Il 24 aprile Francesco insisteva e affermava in una nuova intervista concessa al canale americano CBS: «cercate di negoziare. Cerca la pace. Una pace negoziata è meglio di una guerra senza fine», sottolinea il Sommo Pontefice, alludendo sia alla guerra in Ucraina che alla situazione a Gaza.

 

Da parte della Segreteria di Stato i toni non sono esattamente gli stessi. Dall’inizio del conflitto, la diplomazia vaticana non ha mai difeso una capitolazione dell’Ucraina.
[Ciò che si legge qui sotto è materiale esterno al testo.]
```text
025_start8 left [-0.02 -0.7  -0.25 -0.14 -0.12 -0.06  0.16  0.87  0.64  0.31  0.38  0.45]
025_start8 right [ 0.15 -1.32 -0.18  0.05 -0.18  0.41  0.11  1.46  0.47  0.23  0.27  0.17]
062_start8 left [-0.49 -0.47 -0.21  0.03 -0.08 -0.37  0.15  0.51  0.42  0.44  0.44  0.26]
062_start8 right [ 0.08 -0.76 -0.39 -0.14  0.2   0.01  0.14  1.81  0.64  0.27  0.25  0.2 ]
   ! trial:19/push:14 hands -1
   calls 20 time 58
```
In più occasioni, i suoi due più alti funzionari, il cardinale Pietro Parolin e l’arcivescovo Paul Gallagher, hanno ammesso pubblicamente la legittimità di una guerra difensiva, inviando anche armi per realizzarla.

 

In una recente intervista con la rivista America del 25 marzo 2024, l’arcivescovo Gallagher ha affermato di ritenere che «la Russia non stabilisce le condizioni necessarie [per negoziare]. Le condizioni necessarie, che sono nelle mani della Russia, sono fermare gli attacchi, fermare i missili». Afferma anche della Santa Sede che «non sosteniamo che i confini dei paesi debbano essere modificati con la forza».

 

I gesuiti della Civiltà Cattolica – rivista influente in Italia, e teoricamente vidimata dalla Santa Sede prima della pubblicazione – hanno difeso una posizione diversa da quella di Papa Francesco e della Segreteria di Stato, sostenendo una futura controffensiva ucraina e un sostegno più forte dall’Europa e dalla NATO per l’Ucraina. Cosa si può dire di questo concerto a più voci?

 

Un funzionario vaticano, citato in condizione di anonimato da La Croix, riassume la situazione dipingendo un quadro sfumato della più antica diplomazia del mondo: «Siamo neutrali ma senza indifferenza etica. La storia è più complessa di un mondo in bianco e nero. Per noi Ucraina e Russia non sono due realtà sociopolitiche completamente separate…»

 

Articolo previamente apparso su FSSPX.news.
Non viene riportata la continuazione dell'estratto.